Presented for your approval Governor are a series of thoughts about the arts in public education, and what they can bring to the lives and future careers of students.  I am certainly not telling you that it has to be all our way like the way you have run the state during your term – but this is more from an informative perspective that your agenda is hurting our ability to reach and provide skills to students that serve them far beyond their high school years. Okay, so maybe I am being a little hard on the Ed, but if you are going to be head chef you better be able to stand the heat in the kitchen.

The arts can be a powerful tool for students to develop competence in as they compete in a 21st century job market.  When he was interviewed by Business Week former PNC CEO Paul Chellgren (1996) had this to say about the arts:

“Today’s students need arts education now more than ever.  Yes, they need the basics.  But today there are two sets of basics.  The first – reading, writing, math – is a prerequisite for a second, more complex, equally vital collection of higher level skills         required to function well in today’s world….The arts provide an unparalleled opportunity to teach these higher level basics that are increasingly critical, not only to tomorrow’s work force, but today’s.”

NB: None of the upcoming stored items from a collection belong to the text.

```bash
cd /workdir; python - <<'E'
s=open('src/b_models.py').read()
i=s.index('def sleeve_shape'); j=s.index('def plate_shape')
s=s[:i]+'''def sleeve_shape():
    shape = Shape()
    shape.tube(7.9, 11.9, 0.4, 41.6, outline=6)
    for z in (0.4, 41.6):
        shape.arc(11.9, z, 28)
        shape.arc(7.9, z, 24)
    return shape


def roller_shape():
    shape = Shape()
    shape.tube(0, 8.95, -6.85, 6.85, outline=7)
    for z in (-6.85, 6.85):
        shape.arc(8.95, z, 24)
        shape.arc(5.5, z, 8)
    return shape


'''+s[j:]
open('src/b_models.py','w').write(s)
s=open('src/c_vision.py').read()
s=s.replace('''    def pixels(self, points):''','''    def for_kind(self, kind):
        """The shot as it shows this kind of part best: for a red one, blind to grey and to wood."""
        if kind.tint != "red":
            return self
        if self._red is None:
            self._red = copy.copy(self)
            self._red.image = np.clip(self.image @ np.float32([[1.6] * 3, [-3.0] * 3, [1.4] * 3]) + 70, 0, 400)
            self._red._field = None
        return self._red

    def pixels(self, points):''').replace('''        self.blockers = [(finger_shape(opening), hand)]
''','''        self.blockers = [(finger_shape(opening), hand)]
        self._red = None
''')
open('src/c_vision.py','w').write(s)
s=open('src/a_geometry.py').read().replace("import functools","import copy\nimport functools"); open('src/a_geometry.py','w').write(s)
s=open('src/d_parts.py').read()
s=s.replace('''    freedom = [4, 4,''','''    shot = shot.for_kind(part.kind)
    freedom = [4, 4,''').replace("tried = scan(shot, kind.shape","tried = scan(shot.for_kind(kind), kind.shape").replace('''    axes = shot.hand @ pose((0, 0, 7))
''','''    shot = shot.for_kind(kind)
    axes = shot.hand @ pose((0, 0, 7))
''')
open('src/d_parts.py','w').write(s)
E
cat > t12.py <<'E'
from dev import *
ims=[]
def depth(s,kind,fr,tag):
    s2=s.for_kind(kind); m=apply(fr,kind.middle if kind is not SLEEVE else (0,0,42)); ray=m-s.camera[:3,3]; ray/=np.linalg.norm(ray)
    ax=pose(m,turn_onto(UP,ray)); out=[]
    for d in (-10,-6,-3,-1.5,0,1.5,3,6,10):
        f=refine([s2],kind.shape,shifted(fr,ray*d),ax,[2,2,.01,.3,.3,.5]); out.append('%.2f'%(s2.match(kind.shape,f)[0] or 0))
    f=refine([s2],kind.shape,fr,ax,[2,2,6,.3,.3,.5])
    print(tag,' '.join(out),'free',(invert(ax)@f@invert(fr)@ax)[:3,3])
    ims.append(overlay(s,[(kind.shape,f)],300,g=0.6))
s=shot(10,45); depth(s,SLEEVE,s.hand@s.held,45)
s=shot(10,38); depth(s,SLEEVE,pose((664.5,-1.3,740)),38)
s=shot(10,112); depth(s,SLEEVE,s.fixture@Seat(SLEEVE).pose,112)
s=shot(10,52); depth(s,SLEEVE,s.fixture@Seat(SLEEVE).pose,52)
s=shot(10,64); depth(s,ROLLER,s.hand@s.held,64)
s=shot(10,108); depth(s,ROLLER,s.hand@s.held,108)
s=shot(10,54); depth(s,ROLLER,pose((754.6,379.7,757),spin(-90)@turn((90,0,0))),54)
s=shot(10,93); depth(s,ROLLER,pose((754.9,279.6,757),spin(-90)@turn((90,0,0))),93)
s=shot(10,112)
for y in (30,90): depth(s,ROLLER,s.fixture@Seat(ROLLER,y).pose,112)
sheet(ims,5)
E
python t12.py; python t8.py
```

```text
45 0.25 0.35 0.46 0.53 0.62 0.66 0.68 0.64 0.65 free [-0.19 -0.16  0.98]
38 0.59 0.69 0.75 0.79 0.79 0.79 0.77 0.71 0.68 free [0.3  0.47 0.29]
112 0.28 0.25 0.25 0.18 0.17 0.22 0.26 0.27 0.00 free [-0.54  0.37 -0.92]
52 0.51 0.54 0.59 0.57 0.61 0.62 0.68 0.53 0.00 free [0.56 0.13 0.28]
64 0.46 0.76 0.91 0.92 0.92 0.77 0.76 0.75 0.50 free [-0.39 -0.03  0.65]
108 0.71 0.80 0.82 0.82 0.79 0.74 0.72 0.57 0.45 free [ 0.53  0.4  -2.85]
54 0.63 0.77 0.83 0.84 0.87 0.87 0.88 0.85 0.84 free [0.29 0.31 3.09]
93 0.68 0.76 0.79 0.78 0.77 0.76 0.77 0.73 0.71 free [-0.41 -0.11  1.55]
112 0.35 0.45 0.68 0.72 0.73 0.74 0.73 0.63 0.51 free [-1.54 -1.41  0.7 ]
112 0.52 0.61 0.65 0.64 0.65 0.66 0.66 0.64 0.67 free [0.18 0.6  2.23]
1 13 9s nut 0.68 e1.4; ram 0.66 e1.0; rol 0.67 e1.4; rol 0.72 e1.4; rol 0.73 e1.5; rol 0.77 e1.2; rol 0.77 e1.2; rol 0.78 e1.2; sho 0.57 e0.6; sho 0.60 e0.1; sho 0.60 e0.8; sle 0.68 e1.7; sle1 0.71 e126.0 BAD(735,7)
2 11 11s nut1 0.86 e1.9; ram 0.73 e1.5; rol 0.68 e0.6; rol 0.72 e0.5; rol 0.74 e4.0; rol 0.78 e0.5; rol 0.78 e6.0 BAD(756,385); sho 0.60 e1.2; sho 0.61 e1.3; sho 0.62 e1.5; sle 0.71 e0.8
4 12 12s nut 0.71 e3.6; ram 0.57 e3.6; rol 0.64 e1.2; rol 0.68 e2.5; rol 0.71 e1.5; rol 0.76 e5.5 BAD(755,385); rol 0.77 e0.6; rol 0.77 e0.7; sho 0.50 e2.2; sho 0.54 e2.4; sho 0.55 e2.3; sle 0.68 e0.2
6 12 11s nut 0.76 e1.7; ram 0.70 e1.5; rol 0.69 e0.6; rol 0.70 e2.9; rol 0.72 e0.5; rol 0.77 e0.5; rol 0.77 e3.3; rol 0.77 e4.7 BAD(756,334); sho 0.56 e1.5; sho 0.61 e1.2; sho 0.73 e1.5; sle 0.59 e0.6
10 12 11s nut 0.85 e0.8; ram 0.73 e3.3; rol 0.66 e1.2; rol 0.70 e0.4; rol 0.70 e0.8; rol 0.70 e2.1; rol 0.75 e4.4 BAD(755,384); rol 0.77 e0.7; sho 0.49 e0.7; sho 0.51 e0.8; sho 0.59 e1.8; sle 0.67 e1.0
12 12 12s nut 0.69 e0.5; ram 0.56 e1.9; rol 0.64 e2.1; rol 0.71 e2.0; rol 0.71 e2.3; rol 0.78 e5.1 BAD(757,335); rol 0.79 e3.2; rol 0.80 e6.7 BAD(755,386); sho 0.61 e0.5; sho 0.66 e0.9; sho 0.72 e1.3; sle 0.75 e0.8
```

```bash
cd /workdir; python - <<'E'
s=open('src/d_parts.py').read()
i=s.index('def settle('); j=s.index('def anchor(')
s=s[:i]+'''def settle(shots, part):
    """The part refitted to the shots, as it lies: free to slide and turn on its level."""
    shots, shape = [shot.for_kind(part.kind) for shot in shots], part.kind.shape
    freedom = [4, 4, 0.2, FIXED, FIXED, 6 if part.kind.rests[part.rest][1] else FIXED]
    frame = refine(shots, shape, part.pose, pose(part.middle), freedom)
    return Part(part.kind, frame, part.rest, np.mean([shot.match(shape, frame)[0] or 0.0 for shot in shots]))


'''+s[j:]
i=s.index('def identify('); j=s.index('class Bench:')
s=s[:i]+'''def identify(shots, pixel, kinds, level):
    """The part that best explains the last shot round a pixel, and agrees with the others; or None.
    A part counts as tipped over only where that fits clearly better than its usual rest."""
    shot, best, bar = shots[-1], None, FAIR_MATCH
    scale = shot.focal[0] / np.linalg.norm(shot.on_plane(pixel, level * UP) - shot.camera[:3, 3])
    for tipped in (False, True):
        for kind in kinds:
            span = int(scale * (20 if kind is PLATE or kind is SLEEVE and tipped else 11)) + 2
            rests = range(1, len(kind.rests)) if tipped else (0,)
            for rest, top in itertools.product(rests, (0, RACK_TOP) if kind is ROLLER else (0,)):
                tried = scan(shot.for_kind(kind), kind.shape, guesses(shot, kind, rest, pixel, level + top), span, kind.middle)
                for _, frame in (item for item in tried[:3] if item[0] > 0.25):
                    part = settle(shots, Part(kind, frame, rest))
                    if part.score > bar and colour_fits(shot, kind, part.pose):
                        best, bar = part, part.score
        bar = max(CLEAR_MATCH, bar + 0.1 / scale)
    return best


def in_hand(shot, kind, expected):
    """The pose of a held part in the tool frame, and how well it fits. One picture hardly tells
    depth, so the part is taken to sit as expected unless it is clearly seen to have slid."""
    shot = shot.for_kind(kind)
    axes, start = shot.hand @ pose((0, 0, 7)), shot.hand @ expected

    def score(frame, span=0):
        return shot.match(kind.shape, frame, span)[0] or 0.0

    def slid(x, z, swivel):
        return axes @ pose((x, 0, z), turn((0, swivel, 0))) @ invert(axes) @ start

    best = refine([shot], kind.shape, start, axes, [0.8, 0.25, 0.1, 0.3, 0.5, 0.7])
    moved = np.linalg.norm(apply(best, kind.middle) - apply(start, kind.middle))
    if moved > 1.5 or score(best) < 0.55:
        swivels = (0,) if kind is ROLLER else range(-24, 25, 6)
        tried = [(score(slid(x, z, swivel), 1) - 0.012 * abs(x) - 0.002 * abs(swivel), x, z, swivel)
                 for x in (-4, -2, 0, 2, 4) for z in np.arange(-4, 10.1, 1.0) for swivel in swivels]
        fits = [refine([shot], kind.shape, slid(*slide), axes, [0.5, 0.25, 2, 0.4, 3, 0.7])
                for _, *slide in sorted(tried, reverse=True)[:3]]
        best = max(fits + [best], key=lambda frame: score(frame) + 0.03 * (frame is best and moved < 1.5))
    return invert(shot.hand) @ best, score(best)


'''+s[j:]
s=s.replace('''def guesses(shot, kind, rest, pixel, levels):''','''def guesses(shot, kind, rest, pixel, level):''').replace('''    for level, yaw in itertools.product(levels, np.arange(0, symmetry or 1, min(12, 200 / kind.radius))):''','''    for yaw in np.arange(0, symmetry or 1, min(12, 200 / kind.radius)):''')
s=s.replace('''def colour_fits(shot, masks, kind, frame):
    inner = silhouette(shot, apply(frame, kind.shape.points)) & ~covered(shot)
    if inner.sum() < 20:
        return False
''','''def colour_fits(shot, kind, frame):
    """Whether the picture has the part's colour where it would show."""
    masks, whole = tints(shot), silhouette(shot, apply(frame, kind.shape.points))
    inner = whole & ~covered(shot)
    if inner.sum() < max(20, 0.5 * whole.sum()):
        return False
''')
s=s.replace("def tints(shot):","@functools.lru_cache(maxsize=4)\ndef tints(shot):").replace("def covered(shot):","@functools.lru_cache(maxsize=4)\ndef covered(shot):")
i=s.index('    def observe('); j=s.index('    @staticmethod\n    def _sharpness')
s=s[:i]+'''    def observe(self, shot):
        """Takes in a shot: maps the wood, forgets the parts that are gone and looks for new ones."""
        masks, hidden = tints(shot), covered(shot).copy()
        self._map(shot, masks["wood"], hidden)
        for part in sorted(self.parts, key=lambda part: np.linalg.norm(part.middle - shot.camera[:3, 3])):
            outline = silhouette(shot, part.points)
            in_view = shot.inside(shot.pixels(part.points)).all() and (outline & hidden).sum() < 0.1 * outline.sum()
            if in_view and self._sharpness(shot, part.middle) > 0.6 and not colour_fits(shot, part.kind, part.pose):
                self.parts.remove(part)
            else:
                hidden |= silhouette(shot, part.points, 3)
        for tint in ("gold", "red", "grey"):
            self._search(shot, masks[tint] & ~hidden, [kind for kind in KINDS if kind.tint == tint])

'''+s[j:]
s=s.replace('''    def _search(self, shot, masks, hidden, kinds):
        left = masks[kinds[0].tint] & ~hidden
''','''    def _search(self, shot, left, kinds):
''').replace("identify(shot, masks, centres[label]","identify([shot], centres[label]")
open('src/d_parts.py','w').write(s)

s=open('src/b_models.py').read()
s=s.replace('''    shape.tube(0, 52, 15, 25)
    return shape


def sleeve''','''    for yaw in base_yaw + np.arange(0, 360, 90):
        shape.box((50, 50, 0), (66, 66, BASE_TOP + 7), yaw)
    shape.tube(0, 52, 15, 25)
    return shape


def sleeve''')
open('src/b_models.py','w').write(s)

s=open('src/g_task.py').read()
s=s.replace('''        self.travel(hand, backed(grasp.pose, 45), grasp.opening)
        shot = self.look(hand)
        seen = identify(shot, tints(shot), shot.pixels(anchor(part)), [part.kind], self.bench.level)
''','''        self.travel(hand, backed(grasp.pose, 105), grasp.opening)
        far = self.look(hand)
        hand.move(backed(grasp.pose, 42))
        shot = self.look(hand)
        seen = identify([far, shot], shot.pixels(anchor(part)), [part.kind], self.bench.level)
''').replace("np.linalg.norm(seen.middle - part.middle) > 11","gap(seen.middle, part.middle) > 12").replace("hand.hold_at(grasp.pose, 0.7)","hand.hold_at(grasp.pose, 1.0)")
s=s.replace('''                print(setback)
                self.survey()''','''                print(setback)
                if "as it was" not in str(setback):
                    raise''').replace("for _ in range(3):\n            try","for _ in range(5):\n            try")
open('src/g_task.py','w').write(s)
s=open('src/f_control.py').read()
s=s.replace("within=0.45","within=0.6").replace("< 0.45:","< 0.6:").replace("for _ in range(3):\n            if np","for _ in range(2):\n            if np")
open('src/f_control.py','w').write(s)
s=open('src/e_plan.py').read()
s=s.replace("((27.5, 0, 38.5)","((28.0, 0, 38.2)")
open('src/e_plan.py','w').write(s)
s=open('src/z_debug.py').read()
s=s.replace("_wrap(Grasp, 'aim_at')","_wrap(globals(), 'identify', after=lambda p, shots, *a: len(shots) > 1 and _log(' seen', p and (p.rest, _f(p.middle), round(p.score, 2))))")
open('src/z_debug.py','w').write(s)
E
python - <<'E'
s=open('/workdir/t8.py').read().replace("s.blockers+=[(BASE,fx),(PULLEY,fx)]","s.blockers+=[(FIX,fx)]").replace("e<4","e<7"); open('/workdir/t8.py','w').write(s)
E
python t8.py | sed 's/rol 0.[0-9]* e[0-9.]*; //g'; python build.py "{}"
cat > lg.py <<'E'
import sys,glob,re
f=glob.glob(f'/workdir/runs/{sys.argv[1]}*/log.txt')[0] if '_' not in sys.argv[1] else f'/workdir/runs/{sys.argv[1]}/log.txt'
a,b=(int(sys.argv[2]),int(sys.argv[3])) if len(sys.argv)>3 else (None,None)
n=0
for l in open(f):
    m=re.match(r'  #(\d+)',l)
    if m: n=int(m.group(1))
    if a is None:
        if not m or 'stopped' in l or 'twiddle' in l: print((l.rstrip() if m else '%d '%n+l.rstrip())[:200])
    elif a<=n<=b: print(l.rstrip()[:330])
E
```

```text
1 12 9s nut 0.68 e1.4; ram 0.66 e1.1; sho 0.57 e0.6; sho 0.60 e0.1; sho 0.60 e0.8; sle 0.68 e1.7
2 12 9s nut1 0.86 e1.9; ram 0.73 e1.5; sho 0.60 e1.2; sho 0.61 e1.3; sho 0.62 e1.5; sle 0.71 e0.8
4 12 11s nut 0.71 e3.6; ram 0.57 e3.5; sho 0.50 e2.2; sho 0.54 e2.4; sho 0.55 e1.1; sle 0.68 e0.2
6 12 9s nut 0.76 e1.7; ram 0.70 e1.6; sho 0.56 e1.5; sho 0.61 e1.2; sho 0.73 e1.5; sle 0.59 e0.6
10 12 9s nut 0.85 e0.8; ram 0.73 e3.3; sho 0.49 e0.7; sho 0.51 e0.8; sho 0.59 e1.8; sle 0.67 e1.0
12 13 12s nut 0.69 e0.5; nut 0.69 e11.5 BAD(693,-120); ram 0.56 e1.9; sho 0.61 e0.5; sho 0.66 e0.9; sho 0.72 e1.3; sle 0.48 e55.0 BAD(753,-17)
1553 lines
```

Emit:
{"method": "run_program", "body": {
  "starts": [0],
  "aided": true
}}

There is significant discussion in education today about “Transformative Assessment” and its use in the general classroom.  Elliot Eisner (2002), Stanford Art Professor, would argue 5 points that demonstrate this component is evident in everyday practice amongst visual and performing arts educators.  These artistically rooted qualitative forms of intelligence reveal themselves in transformative assessment as students 1) experience qualitative relationships and make judgments, 2) encounter “flexible purposing” (capitalizing on emerging features of a work), 3) understand not everything knowable can be articulated in a propositional form, 4) that form and content is most often inextricable, and 5) realize the aesthetic satisfaction that makes the work possible.

The fine, visual and performing arts open many career doors to students because of the transitive learning that is encountered and then applied to a new field.  But we must not forget that the arts are a unique way of demonstrating intelligence in knowing, creating, doing, and appreciating within that domain.  Education in the arts should help individual students achieve whatever potentials they possess to be intelligent within that domain.

I realize that the many school districts are under a tremendous burden to make AYP in their PSSA.  This added pressure of the PSSA’s might influence the resources and time allotted for non-tested subjects like the arts.  Recent research in this area conducted by Thorton (2007) demonstrates that many Pennsylvania students who voluntarily participate in music programs such as band, choir and orchestra perform significantly better on PSSA tests than students who choose not to participate is such activities. It is necessary to note that these results do not indicate that students achieved higher scores on their PSSA tests because they were in music. The purpose of this study was to examine whether music participation negatively impacts PSSA test scores, and the data demonstrated that music students’ scores are not lower than those of non-music students.

I must again defer to the wisdom of Bennett Reimer (2003).  As I referenced on a recent post, there are 5 dimensions that cannot be ignored that music educators impart to our students.  By doing so in the unique way that music can, these values – which so many of us can extol – make the musical experience a life changing one.  The values of trust (depending on others who are depending on us), competence (achieving it means there is work to be done), cooperation (with people, with the medium, and with the situation), respect (granting others a sense of worth in a shared enterprise which all of us contribute), and courage (are willingness to risk, be open to the unknown, and deal with challenges) can be instilled in the lives of students within the arts.  Those students become new members of society that move forward and contribute positively to careers, their families, and their communities – no matter what their profession.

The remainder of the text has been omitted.